The cam over which the rope passes can be replaced once it becomes worn at a
very reasonable cost. One of the advantages of the Stop over other devices is
that is doesn't induce a coil in the rope, which results in longer rope life
and helps prevent the rope from tangling when it is thrown off a drop. An
added benefit of the stop is that the Auto-Lock feature allows the descender
to be used as an ascender should the need arise. At just over 325 grams you
hardly notice the stop in you pack or on your belt. The price tag is higher
than most other devices in the group at $67.00, but the functionality warrants
the cost. The Stop will handle 9-11 mm rope, smaller rope diameters will work,
but the Auto-Lock feature is no longer active.
Back to list
Petzl Huit
The Huit is similar to a standard figure 8 with the only two significant
differences being the rectangular shape of the large ring and the plastic
covered tab on the top.
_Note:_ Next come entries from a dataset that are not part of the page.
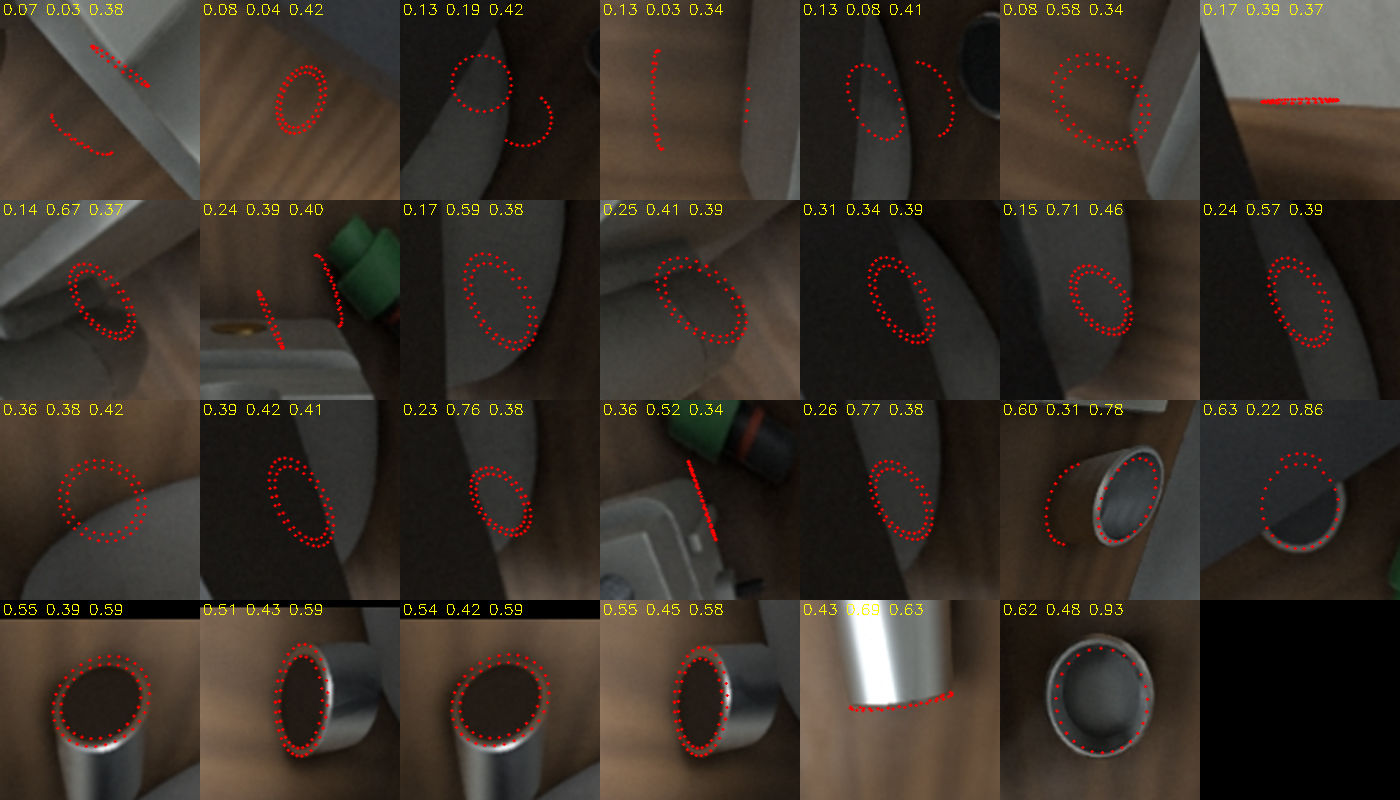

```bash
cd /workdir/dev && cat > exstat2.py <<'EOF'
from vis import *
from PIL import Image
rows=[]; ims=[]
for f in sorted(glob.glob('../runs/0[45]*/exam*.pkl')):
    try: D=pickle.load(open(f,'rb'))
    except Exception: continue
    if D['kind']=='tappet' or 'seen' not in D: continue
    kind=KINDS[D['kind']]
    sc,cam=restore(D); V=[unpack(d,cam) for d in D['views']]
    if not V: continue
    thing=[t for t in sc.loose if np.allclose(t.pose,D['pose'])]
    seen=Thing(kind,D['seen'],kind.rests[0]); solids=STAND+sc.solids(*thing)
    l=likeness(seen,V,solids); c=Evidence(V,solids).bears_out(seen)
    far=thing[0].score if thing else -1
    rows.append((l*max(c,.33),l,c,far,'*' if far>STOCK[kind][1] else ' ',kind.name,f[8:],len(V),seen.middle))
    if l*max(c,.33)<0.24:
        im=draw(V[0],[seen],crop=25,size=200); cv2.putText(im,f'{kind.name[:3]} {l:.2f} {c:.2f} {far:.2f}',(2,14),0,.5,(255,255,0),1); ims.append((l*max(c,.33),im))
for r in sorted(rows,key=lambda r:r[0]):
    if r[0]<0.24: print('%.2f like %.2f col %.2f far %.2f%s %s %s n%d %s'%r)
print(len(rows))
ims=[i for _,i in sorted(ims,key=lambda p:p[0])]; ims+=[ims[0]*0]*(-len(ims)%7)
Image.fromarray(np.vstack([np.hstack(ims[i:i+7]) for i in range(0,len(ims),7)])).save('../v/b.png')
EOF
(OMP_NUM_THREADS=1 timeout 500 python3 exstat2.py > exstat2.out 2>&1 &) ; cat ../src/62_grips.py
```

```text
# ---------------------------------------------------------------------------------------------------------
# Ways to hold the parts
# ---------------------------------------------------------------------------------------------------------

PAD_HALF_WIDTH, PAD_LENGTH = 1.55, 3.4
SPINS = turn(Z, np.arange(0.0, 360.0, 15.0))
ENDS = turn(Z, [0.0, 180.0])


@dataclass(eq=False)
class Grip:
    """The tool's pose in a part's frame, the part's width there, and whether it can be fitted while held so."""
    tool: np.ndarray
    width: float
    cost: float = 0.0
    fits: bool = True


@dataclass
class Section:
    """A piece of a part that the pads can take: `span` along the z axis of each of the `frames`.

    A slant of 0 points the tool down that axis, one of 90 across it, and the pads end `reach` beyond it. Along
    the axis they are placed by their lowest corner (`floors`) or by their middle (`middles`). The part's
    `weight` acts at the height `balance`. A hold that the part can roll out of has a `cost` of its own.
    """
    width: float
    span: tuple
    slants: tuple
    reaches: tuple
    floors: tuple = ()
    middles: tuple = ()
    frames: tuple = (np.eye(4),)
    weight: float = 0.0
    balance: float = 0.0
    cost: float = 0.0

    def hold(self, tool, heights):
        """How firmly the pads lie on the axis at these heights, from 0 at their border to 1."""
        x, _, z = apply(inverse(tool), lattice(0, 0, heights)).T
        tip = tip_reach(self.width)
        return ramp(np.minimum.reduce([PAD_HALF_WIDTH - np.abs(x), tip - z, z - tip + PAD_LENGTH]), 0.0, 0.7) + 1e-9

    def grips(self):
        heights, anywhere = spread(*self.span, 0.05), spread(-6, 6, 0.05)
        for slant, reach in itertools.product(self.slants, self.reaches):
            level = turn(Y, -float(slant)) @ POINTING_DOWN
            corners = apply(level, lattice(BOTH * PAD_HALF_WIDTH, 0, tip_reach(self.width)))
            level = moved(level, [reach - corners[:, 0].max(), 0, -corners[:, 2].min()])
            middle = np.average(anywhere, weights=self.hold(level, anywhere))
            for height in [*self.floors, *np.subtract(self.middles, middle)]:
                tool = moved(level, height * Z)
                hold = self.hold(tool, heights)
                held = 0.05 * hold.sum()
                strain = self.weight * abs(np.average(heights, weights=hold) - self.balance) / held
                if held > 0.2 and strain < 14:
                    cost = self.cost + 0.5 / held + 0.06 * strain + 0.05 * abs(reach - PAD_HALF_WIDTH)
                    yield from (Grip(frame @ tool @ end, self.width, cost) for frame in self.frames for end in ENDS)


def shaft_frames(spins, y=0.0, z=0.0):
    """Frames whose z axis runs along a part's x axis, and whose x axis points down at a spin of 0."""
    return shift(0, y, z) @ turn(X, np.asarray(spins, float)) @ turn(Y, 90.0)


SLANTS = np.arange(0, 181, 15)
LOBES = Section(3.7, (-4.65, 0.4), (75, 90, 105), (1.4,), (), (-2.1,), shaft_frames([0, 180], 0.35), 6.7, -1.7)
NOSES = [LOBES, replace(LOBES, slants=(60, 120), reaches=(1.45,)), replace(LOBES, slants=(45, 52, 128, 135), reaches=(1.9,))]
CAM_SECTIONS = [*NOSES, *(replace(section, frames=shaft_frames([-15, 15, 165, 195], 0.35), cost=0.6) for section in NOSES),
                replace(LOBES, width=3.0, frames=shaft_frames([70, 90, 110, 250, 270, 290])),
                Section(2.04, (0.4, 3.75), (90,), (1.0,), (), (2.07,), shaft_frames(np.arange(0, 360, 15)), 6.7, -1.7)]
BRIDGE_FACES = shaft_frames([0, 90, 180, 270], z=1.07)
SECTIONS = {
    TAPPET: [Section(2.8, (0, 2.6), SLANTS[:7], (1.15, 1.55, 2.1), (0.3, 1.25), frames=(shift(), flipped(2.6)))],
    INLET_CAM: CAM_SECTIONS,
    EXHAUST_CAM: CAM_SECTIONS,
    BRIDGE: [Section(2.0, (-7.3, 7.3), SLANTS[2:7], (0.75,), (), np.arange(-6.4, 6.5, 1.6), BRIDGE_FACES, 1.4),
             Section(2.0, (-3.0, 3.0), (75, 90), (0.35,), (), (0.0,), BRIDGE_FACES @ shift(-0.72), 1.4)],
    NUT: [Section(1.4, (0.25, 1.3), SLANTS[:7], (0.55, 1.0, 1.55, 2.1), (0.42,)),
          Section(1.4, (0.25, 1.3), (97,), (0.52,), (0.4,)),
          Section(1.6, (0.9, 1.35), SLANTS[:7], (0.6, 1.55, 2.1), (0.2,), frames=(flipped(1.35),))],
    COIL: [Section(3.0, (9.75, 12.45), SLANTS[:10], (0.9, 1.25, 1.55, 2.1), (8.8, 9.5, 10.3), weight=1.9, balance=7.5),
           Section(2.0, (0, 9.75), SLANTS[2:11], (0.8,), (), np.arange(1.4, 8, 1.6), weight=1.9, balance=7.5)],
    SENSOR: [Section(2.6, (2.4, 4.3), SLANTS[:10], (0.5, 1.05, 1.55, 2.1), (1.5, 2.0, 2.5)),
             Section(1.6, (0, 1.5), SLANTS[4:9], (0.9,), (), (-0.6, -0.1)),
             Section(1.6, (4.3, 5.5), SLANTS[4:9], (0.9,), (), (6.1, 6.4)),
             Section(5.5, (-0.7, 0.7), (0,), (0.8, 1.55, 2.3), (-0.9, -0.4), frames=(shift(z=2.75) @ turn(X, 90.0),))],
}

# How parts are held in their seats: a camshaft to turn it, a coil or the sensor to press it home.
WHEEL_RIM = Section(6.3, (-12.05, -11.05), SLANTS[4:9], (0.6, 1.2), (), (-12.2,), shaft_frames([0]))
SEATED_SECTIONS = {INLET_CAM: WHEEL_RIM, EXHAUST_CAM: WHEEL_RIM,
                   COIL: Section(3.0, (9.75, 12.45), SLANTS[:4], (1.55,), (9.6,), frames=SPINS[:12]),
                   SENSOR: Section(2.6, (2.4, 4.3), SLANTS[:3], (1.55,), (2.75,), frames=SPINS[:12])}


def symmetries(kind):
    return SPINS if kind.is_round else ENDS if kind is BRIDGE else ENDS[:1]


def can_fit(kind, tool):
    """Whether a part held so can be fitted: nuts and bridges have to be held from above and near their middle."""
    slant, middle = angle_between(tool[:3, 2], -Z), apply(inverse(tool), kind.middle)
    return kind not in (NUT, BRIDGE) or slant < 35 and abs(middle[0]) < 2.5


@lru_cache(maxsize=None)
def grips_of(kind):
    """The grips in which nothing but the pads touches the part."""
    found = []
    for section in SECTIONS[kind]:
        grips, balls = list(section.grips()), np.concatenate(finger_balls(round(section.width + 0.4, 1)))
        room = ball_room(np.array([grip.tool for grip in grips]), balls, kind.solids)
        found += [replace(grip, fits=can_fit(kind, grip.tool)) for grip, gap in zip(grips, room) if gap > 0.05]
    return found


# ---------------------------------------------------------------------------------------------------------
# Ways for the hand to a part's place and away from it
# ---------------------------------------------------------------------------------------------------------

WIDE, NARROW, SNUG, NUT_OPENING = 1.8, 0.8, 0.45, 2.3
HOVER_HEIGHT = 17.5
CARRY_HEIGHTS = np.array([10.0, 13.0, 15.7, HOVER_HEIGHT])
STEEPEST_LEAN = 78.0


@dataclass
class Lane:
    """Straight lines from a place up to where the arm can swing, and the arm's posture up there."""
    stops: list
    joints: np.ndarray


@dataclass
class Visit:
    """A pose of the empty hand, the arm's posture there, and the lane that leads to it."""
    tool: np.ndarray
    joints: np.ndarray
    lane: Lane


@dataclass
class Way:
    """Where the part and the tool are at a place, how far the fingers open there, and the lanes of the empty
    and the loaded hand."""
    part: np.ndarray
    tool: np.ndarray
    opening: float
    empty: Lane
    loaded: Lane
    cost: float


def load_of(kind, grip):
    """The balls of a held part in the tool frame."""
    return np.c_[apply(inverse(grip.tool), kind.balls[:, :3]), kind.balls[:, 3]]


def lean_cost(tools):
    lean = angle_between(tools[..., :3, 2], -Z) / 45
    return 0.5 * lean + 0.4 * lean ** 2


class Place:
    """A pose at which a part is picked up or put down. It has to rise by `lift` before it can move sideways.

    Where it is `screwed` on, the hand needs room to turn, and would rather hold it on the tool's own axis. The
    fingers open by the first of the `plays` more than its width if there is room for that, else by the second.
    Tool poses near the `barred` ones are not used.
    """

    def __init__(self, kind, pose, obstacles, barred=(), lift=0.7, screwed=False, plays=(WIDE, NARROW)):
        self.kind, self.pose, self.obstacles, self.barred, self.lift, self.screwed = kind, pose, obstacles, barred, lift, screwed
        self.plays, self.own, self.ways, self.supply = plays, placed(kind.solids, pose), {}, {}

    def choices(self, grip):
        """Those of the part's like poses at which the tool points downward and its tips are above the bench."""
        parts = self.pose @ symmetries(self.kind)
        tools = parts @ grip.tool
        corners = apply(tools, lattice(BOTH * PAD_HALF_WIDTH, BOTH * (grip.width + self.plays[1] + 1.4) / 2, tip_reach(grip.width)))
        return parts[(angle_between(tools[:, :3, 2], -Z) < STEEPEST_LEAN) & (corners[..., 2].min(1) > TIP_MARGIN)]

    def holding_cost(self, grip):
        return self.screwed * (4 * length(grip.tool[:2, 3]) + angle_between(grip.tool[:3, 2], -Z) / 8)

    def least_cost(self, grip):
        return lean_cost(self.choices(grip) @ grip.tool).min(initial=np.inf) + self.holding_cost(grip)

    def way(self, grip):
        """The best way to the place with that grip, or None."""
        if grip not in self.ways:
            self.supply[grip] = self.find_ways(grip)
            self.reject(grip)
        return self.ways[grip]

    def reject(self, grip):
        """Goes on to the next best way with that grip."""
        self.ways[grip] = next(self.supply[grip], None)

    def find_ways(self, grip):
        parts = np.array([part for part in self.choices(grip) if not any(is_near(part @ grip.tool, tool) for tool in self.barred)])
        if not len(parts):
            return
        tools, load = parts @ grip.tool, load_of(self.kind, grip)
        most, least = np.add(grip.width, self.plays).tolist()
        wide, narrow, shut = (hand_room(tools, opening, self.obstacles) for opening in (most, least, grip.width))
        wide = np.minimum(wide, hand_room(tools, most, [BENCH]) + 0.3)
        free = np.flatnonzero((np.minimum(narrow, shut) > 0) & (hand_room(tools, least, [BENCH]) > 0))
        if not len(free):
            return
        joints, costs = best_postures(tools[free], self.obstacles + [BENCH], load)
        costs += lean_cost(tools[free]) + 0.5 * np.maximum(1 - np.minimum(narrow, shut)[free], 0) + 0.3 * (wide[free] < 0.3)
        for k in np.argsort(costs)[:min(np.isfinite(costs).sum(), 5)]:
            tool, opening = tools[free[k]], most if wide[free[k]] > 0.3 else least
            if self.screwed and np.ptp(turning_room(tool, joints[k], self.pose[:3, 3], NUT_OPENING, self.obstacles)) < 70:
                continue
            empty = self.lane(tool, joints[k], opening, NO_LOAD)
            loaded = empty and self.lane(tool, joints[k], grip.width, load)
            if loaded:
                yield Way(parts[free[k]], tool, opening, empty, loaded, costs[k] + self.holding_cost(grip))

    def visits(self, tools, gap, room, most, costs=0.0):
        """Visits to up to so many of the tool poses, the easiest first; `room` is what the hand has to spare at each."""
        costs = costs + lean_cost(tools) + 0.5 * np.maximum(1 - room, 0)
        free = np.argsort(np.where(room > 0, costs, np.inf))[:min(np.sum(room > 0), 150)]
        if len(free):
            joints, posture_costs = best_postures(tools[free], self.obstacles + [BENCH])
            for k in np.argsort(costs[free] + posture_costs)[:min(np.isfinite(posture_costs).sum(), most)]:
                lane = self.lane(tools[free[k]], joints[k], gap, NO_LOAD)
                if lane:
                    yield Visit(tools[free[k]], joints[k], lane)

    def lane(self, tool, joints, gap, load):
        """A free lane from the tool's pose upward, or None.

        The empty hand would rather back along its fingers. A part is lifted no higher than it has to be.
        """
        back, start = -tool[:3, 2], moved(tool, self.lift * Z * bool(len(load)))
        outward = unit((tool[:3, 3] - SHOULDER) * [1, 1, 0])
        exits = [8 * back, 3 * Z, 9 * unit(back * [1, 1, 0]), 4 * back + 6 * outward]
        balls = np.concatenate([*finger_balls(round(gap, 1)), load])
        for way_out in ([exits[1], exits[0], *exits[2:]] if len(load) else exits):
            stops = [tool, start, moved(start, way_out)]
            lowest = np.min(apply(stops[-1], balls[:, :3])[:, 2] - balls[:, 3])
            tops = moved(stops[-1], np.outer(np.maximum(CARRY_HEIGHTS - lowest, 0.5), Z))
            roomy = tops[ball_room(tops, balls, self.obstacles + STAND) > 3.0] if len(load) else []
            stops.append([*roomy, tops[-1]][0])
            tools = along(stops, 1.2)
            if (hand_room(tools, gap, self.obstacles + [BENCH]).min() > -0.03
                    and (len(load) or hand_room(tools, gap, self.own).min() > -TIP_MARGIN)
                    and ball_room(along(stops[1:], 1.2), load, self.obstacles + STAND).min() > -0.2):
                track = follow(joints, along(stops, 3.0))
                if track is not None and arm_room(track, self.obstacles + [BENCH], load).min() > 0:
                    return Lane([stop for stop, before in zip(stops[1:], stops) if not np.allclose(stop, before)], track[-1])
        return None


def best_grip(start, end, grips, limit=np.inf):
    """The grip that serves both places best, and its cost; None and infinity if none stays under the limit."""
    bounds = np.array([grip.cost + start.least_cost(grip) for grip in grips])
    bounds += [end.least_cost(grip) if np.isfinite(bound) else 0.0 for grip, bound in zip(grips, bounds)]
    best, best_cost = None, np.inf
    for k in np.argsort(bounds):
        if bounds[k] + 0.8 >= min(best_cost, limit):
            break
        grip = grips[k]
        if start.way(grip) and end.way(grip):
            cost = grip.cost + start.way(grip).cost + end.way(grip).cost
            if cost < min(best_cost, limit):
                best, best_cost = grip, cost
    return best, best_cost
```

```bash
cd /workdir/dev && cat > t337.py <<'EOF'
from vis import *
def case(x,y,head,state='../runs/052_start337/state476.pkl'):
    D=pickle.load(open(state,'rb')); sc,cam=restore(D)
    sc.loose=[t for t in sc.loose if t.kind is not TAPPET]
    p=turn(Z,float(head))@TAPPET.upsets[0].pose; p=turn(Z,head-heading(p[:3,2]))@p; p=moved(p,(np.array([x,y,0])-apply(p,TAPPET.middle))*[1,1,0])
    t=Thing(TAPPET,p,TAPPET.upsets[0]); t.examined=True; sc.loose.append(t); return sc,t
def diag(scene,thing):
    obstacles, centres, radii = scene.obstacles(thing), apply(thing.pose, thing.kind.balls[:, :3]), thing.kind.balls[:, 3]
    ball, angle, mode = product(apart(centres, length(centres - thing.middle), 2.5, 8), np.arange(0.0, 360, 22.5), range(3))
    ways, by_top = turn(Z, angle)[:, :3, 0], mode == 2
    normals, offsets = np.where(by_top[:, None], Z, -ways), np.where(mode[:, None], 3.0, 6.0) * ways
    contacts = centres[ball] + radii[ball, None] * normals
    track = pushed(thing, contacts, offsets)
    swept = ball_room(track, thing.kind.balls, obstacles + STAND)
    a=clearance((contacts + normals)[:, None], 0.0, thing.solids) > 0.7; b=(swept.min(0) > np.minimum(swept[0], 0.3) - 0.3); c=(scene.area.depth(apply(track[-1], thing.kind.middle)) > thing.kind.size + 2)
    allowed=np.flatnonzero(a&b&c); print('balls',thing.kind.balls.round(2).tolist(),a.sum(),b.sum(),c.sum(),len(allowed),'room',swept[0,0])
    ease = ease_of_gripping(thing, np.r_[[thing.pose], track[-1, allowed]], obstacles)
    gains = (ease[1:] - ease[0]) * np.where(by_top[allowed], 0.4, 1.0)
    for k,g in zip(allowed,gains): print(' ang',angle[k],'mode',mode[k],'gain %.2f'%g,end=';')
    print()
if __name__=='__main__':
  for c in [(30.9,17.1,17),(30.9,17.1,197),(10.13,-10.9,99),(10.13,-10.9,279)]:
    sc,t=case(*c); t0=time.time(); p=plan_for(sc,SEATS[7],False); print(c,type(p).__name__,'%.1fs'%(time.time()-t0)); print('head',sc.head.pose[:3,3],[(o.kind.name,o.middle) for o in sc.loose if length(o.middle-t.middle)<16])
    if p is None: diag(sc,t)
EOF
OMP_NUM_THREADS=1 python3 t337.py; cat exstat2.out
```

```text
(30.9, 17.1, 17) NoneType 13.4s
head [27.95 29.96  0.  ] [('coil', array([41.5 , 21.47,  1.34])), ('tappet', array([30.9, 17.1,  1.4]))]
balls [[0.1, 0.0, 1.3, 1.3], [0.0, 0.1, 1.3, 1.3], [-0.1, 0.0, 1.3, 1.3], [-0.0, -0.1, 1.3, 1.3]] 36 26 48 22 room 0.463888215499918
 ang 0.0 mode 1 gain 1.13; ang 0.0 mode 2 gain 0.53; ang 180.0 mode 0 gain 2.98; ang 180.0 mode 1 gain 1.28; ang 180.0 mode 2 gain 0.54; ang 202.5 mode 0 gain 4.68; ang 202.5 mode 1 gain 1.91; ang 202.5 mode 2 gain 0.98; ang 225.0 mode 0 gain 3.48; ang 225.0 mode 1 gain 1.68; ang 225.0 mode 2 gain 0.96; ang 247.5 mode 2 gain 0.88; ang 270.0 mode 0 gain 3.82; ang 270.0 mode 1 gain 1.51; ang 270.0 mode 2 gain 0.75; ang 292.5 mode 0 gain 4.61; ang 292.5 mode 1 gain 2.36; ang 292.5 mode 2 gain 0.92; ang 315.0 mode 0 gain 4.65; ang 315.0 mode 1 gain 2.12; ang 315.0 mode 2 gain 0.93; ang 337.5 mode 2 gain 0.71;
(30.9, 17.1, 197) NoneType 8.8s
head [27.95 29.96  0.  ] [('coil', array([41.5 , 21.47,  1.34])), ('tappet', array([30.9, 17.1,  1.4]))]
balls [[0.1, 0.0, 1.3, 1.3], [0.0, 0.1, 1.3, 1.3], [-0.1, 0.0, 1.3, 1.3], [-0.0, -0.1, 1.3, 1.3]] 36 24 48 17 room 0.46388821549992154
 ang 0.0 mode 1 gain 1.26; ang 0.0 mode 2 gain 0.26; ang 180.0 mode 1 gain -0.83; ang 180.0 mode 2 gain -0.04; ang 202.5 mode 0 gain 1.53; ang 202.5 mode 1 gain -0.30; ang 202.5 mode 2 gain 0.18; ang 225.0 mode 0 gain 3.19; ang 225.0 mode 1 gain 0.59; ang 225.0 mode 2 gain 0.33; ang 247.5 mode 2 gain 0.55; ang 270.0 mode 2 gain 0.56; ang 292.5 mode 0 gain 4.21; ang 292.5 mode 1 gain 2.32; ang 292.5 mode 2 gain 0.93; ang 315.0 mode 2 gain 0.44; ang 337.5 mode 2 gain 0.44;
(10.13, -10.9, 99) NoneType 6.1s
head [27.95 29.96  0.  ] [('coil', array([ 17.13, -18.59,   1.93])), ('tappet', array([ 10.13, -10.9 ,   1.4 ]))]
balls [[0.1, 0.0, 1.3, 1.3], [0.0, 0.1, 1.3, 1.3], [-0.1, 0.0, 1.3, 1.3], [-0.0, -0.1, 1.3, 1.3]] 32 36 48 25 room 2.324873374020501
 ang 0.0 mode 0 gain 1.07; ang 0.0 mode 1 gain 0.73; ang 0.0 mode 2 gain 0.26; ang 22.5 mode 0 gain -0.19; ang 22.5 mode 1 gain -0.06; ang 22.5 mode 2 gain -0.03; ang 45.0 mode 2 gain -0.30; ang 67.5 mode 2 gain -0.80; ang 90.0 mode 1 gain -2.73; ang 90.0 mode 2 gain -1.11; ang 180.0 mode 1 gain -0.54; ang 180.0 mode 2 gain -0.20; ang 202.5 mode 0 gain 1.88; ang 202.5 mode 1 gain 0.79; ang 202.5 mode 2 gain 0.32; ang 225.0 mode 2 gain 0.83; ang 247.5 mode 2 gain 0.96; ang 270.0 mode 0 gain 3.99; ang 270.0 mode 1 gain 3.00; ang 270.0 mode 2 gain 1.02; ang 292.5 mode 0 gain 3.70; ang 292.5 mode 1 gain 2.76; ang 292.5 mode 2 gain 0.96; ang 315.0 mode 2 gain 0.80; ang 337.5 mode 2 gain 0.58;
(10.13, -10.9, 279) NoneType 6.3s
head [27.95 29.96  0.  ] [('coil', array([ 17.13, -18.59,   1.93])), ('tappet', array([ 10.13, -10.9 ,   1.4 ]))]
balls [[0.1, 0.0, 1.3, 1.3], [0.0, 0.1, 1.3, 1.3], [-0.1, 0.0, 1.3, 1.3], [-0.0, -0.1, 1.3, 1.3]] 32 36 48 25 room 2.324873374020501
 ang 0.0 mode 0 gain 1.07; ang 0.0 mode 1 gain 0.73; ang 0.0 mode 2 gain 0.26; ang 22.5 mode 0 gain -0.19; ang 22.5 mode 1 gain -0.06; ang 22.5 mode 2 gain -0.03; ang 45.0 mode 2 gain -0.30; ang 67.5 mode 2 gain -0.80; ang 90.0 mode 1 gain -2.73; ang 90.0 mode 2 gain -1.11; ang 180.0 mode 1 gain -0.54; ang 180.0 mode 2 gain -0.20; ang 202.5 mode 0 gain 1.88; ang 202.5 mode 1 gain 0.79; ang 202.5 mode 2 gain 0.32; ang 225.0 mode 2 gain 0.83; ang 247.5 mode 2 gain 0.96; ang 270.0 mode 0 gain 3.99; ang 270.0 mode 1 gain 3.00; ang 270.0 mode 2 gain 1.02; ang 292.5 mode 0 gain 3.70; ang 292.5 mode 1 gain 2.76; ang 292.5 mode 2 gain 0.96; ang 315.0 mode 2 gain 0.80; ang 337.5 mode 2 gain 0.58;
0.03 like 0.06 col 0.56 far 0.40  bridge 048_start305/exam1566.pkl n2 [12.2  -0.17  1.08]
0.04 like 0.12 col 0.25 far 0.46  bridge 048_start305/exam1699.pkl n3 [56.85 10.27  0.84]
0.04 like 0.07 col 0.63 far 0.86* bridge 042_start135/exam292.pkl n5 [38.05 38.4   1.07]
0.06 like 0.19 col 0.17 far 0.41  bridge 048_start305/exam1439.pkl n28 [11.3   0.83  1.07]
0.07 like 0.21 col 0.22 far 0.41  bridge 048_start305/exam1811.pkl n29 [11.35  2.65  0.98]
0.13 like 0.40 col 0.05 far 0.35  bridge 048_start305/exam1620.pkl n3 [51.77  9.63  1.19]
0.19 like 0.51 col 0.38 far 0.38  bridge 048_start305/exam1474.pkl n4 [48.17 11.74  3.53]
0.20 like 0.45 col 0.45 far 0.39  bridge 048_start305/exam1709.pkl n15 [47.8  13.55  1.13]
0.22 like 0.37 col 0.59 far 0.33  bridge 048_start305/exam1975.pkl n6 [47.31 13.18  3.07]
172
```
Petzl claims that the Huit does not twist the ropes,
which I found to be mostly true. The Huit did induce a small amount of coil
into the rope, but it was minimal and insignificant when compared with
standard figure 8's. Hooking on the Huit is simple and fast, but it does
require the device to be removed from your carabiner, which could result
in the device being dropped. Rope feed through the Huit is quick and easy.
With dry 10.5 mm rope I felt that I had to really crank of the brake end
to stop. The plastic coated tab on the top of the Huit gives you a place
to hold while disconnecting from the rope without burning your hands.
After a long rappel I couldn't detect any significant heat on the surface
of the tab. In contrast, the SMC Straight 8 was plenty hot after longer
rappels, and you have no choice but to grab right onto the business part
of the device. The Huit is fairly light at 100 grams and may be carried
as a back-up device. The Huit can be used on single or double ropes from
8-12 mm. The price tag of $16.50 makes the Huit an economical choice.
Back to list
Petzl Rack
Widely used in caving, the Petzl Rack has distinct advantages over many
other rappel devices. It is because of these advantages that the Rack
was one of my favorite devices in the group. Perhaps the biggest advantage
of the Rack is that friction on the rope can be adjusted in mid-rappel
while the device is loaded. This is accomplished by simply swinging the
brake bars into the open or closed position. The device can remain clipped
to your carabiner while hooking into the rope eliminating the possibility
you might drop it. The rack is very easy to lock off and I found that with
exception to the Stop, the Rack was the most versatile device in the group.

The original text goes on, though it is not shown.